I just purchased Anne Dixon's lovely book Inkle Pattern directory. I will like to weave some bands on my AVL loom with out having to do pick up and using some of the patterns in Anne book -
Can someone help me figure this out - ?
Thanks,
Chrystal
hi Chrystal, I also have the book, its got some lovely patterns. The biggest thing to remember with transferring an inkle pattern to a regular loom is that the inkle band is a warp faced fabric. So your sett for most of these projects will be very tight and your weft invisible except for the edges. It may be easier to weave without the reed and use a beater to get the tight weave you need.
It is possible to transfer these patterns to a regular loom so that they are loom controlled rather than weaver controlled, depending on the pattern. Many inkle patterns are simply plain weave, albeit warp-faced, and the pattern appears because of the order of the colours in the warp. They only require 2 shafts and they alternate as in regular plain weave. Your tension may have to be a bit tighter, but sampling will tell you that.
Those patterns that have a supplementary warp thread can be done using an extra shaft or two for the pattern warps; the pattern warps are sometimes thicker than the background warps in the pattern. Often the background is basket weave so where the supplementary warp is on, say, shaft three, the warping will go something like 1,2,3, 2,1,3, 1,2,3,2,1,3 and so on. You may have to do a bit of manual pickup on the third shed, because of the patterns which are usually diamonds, crosses and flowers etc, but it should be fairly automatic for the rest. If you are interested, you could even convert the drafts to use more shafts to make that loom controlled as well.

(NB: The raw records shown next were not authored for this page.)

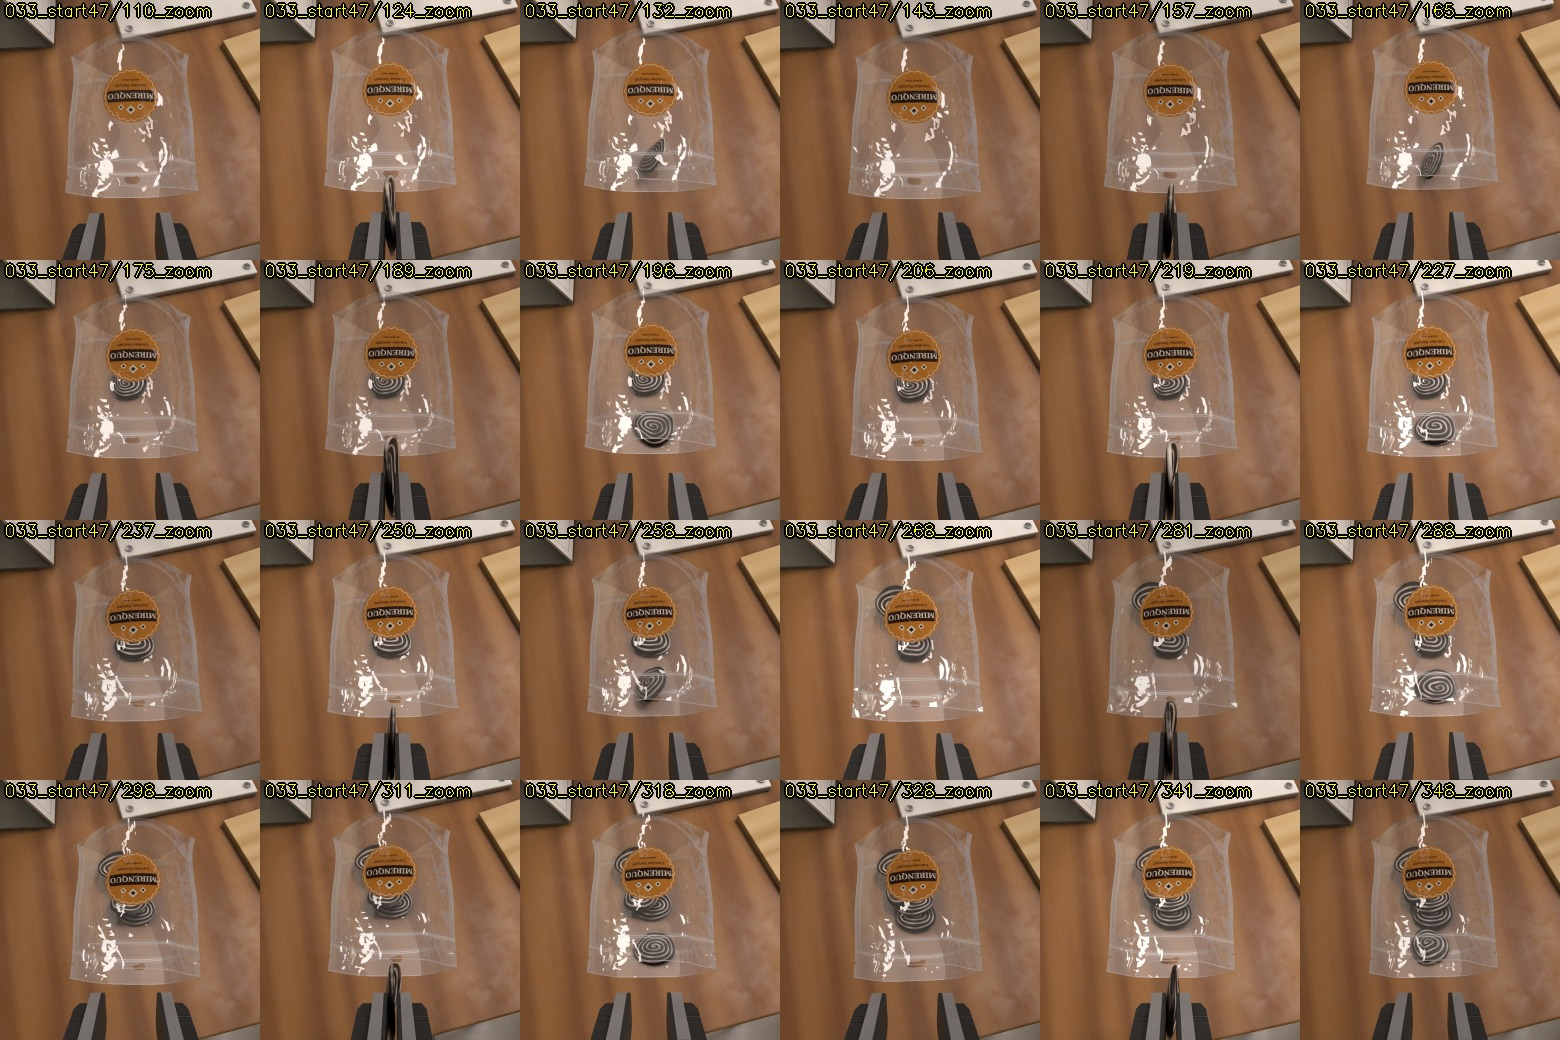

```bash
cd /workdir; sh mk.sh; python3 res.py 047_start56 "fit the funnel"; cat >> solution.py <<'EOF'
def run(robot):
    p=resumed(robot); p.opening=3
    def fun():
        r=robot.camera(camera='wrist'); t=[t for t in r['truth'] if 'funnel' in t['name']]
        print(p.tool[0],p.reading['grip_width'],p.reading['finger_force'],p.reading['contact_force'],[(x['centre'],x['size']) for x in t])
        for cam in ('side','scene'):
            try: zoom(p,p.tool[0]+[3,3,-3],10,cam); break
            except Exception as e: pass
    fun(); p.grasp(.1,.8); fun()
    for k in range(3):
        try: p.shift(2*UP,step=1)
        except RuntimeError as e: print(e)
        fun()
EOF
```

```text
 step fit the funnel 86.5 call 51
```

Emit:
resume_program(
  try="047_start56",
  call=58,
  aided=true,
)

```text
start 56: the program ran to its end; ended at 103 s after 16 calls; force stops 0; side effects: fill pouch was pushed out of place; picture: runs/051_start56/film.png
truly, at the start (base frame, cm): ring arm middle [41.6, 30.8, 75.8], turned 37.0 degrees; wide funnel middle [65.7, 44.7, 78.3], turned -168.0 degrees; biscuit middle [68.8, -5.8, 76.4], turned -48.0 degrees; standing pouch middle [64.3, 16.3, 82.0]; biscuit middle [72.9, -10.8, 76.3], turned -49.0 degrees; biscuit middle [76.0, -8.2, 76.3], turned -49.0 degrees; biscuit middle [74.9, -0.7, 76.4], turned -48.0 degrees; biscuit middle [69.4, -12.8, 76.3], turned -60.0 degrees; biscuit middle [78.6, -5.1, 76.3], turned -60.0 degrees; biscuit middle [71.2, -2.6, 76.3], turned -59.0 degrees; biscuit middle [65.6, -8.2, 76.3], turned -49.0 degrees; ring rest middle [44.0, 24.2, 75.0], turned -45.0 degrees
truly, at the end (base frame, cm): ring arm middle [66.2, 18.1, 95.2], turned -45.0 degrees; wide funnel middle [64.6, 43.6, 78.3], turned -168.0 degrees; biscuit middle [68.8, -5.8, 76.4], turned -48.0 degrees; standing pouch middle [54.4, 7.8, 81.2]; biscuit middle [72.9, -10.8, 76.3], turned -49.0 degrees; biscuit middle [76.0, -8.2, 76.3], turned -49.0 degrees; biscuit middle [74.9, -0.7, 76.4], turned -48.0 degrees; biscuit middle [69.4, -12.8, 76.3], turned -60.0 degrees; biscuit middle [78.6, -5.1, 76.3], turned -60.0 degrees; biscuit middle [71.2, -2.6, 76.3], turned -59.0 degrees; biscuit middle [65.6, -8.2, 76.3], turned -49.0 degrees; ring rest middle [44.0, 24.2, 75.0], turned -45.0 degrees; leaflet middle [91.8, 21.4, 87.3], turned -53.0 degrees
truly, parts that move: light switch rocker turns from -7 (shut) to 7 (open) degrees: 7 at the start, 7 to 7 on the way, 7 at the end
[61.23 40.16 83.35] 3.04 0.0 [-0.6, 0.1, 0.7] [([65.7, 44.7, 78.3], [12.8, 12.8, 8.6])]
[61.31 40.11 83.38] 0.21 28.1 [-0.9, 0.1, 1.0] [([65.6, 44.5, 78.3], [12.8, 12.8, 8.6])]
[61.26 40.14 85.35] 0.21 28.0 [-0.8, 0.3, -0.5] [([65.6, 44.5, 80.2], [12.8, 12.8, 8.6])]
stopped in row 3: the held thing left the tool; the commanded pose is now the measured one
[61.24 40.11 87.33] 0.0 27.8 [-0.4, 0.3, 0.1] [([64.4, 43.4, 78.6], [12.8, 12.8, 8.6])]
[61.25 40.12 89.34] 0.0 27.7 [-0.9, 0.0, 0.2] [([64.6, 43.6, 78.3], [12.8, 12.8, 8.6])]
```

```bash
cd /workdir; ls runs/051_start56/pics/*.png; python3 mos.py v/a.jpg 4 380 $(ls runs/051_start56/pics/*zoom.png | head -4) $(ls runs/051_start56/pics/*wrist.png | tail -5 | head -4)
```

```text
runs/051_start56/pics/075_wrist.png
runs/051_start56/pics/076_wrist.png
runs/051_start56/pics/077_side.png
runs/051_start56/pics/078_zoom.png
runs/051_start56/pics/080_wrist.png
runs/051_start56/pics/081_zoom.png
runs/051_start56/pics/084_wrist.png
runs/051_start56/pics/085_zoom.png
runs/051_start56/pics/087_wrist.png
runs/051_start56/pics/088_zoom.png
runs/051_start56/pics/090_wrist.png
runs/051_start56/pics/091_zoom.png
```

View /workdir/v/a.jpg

I would suggest starting with the simple stripes and comb patterns until you have the warp-faced technique down, before trying the pick-up using supplementary shafts.They are not very wide, and its surprising how close many of them are to regular 4 shaft or more pattern drafts. Often they are simply already familiar drafts turned on their sides so that Krokbragd, for example, becomes a warp faced weave instead of a weft faced weave.
Hope this helps.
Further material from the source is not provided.